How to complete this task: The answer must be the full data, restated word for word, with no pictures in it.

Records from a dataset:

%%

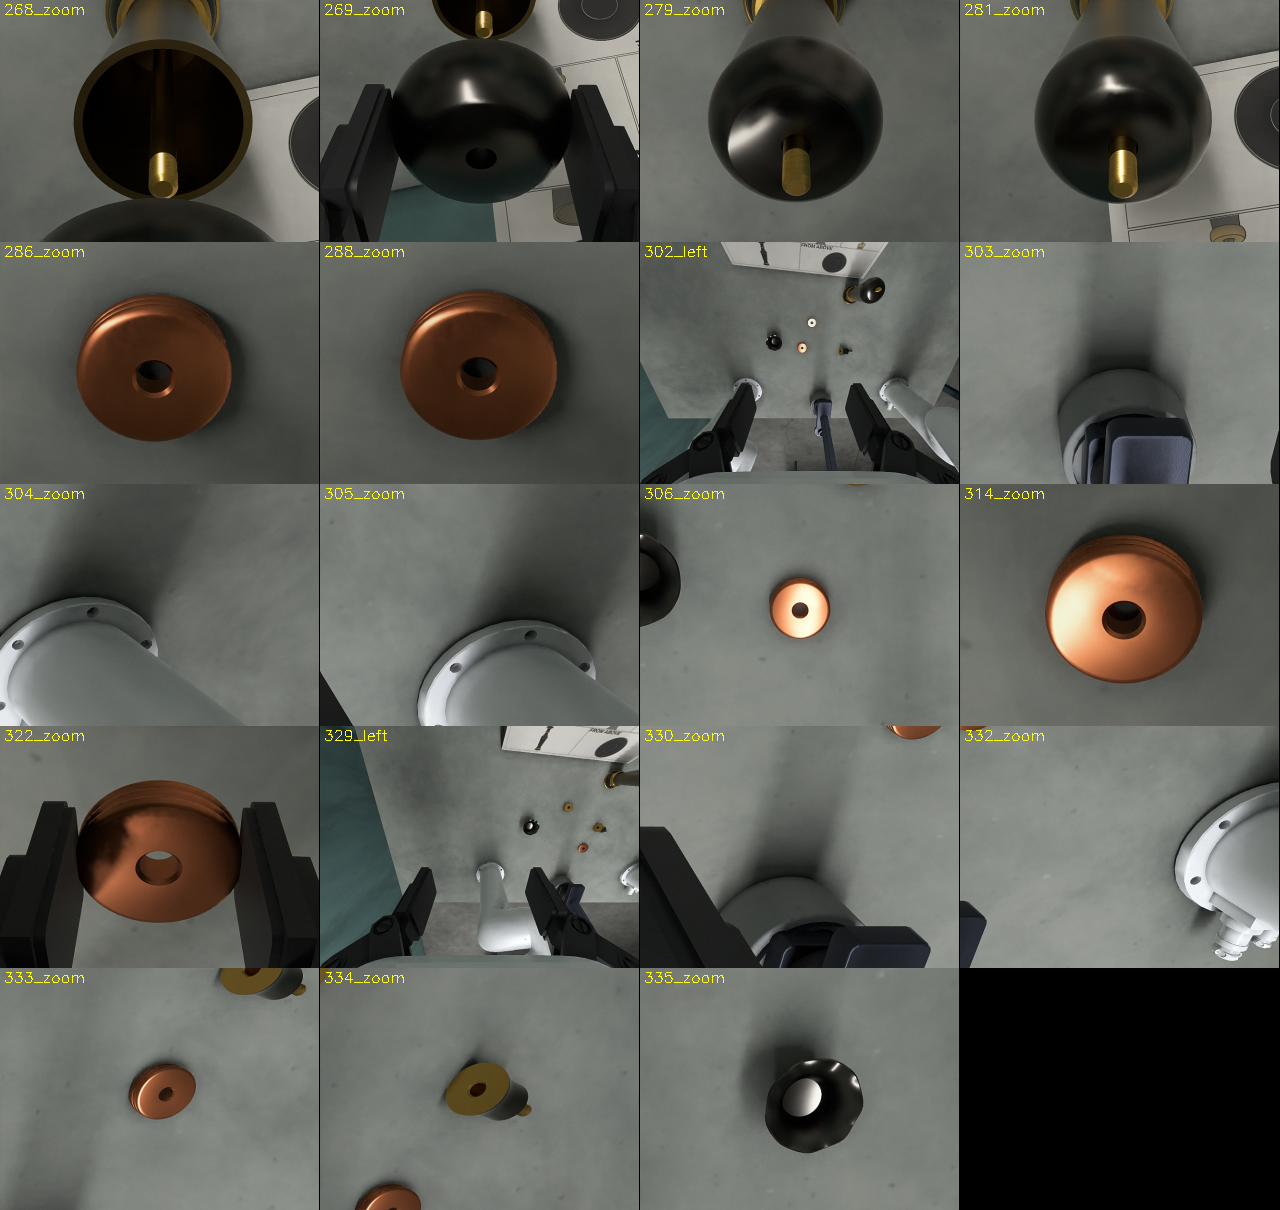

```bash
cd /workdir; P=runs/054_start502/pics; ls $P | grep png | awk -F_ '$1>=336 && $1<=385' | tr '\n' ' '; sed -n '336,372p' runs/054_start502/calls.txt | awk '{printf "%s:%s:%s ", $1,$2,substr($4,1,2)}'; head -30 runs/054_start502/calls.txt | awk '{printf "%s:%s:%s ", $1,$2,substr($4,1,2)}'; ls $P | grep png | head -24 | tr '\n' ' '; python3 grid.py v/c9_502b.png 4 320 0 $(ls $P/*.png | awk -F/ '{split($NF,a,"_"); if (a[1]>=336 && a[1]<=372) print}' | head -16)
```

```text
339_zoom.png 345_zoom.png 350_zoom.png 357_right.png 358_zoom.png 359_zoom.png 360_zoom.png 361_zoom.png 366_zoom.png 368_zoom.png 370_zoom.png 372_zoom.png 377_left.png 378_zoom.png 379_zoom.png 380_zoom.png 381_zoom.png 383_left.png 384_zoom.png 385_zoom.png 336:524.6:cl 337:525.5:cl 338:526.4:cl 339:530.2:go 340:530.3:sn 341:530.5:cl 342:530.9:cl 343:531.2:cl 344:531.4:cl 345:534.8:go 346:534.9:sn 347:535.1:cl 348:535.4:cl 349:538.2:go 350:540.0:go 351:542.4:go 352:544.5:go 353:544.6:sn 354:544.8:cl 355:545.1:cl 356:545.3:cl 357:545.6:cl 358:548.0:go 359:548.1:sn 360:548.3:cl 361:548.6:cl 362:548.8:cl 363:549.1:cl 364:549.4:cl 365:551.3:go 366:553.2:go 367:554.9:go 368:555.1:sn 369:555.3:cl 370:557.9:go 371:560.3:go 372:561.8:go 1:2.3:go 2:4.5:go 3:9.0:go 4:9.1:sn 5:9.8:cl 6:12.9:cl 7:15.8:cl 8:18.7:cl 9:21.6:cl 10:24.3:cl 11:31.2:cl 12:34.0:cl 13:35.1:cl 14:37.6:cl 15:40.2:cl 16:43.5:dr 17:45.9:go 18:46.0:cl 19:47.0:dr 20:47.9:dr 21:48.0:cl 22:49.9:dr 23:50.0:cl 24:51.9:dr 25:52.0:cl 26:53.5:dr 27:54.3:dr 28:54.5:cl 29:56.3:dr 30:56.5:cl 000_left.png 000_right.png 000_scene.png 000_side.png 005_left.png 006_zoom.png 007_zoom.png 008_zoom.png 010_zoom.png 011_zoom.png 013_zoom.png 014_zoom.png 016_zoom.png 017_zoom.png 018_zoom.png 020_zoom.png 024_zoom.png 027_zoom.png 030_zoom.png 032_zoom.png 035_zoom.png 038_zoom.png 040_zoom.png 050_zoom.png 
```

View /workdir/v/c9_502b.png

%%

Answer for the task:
```bash
cd /workdir; P=runs/054_start502/pics; ls $P | grep png | awk -F_ '$1>=336 && $1<=385' | tr '\n' ' '; sed -n '336,372p' runs/054_start502/calls.txt | awk '{printf "%s:%s:%s ", $1,$2,substr($4,1,2)}'; head -30 runs/054_start502/calls.txt | awk '{printf "%s:%s:%s ", $1,$2,substr($4,1,2)}'; ls $P | grep png | head -24 | tr '\n' ' '; python3 grid.py v/c9_502b.png 4 320 0 $(ls $P/*.png | awk -F/ '{split($NF,a,"_"); if (a[1]>=336 && a[1]<=372) print}' | head -16)
```

```text
339_zoom.png 345_zoom.png 350_zoom.png 357_right.png 358_zoom.png 359_zoom.png 360_zoom.png 361_zoom.png 366_zoom.png 368_zoom.png 370_zoom.png 372_zoom.png 377_left.png 378_zoom.png 379_zoom.png 380_zoom.png 381_zoom.png 383_left.png 384_zoom.png 385_zoom.png 336:524.6:cl 337:525.5:cl 338:526.4:cl 339:530.2:go 340:530.3:sn 341:530.5:cl 342:530.9:cl 343:531.2:cl 344:531.4:cl 345:534.8:go 346:534.9:sn 347:535.1:cl 348:535.4:cl 349:538.2:go 350:540.0:go 351:542.4:go 352:544.5:go 353:544.6:sn 354:544.8:cl 355:545.1:cl 356:545.3:cl 357:545.6:cl 358:548.0:go 359:548.1:sn 360:548.3:cl 361:548.6:cl 362:548.8:cl 363:549.1:cl 364:549.4:cl 365:551.3:go 366:553.2:go 367:554.9:go 368:555.1:sn 369:555.3:cl 370:557.9:go 371:560.3:go 372:561.8:go 1:2.3:go 2:4.5:go 3:9.0:go 4:9.1:sn 5:9.8:cl 6:12.9:cl 7:15.8:cl 8:18.7:cl 9:21.6:cl 10:24.3:cl 11:31.2:cl 12:34.0:cl 13:35.1:cl 14:37.6:cl 15:40.2:cl 16:43.5:dr 17:45.9:go 18:46.0:cl 19:47.0:dr 20:47.9:dr 21:48.0:cl 22:49.9:dr 23:50.0:cl 24:51.9:dr 25:52.0:cl 26:53.5:dr 27:54.3:dr 28:54.5:cl 29:56.3:dr 30:56.5:cl 000_left.png 000_right.png 000_scene.png 000_side.png 005_left.png 006_zoom.png 007_zoom.png 008_zoom.png 010_zoom.png 011_zoom.png 013_zoom.png 014_zoom.png 016_zoom.png 017_zoom.png 018_zoom.png 020_zoom.png 024_zoom.png 027_zoom.png 030_zoom.png 032_zoom.png 035_zoom.png 038_zoom.png 040_zoom.png 050_zoom.png 
```

View /workdir/v/c9_502b.png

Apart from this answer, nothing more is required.